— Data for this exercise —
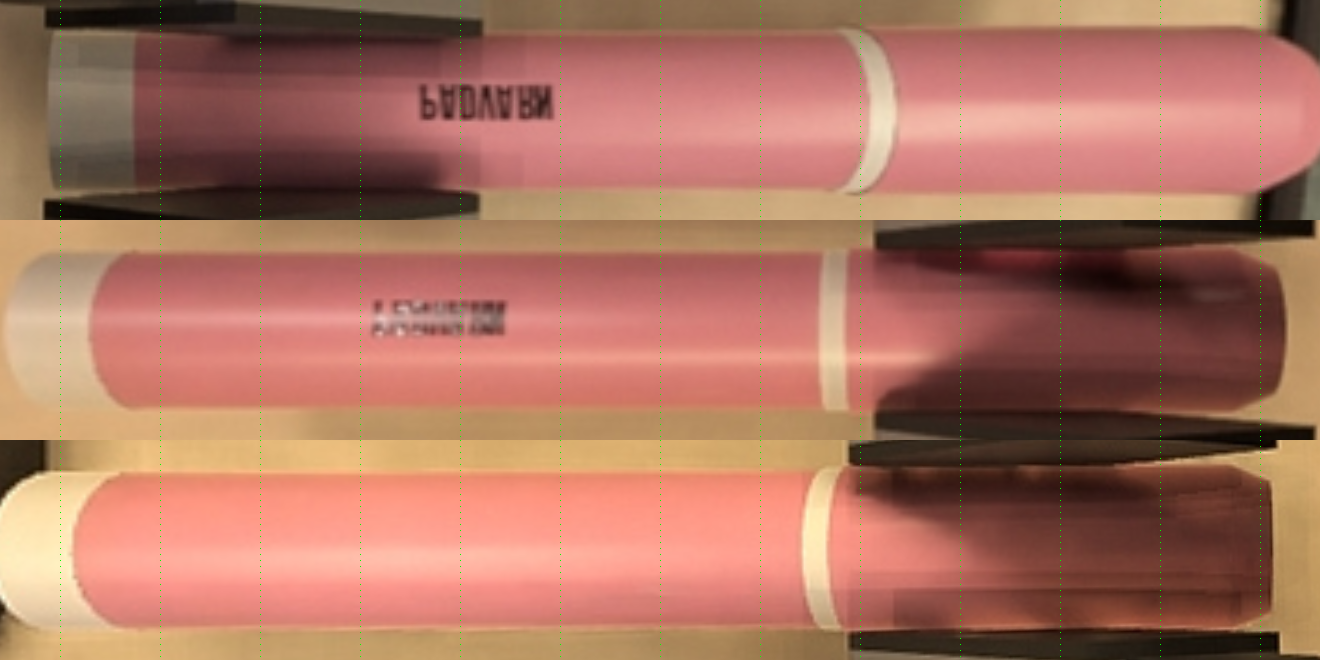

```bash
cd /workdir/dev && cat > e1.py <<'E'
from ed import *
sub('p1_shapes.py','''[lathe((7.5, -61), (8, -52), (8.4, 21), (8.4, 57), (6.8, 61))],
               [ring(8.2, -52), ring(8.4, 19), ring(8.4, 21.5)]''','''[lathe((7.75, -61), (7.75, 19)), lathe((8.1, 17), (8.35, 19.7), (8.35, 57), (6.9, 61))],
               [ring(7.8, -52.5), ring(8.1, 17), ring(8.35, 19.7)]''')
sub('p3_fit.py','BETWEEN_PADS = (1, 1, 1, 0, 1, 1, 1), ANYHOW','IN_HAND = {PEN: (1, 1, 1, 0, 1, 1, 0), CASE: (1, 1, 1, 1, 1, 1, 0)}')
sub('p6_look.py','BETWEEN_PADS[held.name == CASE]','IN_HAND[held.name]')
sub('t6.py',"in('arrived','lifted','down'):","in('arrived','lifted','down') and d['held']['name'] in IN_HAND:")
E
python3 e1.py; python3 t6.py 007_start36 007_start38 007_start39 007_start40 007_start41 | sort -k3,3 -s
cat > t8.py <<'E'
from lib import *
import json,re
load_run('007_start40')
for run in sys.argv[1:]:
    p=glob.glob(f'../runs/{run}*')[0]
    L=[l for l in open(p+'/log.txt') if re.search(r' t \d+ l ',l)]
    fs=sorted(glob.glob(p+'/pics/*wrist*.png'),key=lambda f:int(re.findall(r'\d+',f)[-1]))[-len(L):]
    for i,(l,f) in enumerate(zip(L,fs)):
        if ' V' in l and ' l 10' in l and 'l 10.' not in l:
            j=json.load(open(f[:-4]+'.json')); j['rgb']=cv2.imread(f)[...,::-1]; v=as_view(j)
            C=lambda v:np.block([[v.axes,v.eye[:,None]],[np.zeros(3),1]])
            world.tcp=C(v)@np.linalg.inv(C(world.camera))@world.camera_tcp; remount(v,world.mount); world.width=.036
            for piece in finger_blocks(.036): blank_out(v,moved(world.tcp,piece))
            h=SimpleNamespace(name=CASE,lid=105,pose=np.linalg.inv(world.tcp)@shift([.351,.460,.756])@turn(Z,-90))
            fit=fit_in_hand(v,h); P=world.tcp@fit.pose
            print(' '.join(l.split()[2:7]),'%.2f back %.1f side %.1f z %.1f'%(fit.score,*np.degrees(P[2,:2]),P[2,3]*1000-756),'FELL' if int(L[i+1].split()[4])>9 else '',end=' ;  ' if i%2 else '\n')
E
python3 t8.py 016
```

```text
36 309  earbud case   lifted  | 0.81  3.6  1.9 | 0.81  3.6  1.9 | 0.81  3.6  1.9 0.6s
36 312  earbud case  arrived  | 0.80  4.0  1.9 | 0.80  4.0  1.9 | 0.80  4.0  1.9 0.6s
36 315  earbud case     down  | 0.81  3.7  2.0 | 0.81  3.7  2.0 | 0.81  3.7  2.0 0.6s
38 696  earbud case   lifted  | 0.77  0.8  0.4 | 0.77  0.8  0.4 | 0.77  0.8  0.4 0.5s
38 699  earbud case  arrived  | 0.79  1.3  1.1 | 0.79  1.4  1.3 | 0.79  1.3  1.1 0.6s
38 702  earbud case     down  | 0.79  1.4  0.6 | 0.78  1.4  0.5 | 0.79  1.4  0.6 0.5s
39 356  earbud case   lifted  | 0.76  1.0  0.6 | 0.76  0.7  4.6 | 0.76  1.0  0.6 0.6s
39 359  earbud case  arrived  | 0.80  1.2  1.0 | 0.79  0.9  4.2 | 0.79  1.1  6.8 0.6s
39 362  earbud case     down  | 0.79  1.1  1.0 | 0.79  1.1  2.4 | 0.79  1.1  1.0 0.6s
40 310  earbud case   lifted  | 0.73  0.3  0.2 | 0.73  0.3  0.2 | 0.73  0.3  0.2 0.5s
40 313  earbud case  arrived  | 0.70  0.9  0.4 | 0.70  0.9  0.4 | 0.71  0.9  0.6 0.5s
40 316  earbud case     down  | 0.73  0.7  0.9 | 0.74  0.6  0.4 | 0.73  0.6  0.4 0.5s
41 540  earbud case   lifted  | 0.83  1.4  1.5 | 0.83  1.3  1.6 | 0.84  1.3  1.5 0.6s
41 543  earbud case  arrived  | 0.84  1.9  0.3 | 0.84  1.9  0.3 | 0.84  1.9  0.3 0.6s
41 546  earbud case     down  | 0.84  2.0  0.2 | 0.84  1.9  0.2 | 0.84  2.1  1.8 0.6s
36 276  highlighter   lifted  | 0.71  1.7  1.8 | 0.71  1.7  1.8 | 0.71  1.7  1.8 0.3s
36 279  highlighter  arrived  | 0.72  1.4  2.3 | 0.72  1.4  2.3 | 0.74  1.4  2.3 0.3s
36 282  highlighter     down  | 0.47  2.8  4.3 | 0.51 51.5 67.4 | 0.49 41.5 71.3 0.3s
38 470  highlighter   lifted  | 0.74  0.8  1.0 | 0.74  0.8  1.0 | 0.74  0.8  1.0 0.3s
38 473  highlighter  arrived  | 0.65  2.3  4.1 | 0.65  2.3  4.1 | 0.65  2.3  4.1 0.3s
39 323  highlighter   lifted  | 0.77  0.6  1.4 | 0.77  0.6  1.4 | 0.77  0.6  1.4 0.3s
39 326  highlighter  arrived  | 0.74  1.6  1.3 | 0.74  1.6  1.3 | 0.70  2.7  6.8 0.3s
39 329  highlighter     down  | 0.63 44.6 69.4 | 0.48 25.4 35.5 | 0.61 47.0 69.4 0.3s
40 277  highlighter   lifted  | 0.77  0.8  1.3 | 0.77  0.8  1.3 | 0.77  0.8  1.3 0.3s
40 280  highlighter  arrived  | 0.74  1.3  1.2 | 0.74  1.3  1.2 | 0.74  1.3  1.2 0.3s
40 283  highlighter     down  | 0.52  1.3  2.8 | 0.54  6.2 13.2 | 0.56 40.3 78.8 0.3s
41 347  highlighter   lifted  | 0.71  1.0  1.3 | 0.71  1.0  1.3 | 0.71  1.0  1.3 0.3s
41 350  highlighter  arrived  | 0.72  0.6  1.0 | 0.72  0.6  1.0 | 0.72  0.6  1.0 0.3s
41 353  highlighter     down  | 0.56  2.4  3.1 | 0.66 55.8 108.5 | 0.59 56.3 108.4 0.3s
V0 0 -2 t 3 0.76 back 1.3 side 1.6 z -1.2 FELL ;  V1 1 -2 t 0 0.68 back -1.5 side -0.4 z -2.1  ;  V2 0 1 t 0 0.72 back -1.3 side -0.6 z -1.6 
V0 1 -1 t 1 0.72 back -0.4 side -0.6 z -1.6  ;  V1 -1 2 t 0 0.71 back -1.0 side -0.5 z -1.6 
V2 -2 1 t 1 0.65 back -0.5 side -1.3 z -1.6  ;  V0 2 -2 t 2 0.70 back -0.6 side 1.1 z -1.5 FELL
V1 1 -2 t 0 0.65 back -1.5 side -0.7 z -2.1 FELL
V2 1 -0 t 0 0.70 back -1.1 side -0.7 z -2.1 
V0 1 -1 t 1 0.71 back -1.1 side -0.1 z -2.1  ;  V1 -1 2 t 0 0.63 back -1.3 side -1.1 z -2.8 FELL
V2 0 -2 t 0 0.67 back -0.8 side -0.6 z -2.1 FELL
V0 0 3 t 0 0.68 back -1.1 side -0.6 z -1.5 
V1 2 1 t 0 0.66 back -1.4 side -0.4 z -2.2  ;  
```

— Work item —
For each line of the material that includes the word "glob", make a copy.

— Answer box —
    p=glob.glob(f'../runs/{run}*')[0]
    fs=sorted(glob.glob(p+'/pics/*wrist*.png'),key=lambda f:int(re.findall(r'\d+',f)[-1]))[-len(L):]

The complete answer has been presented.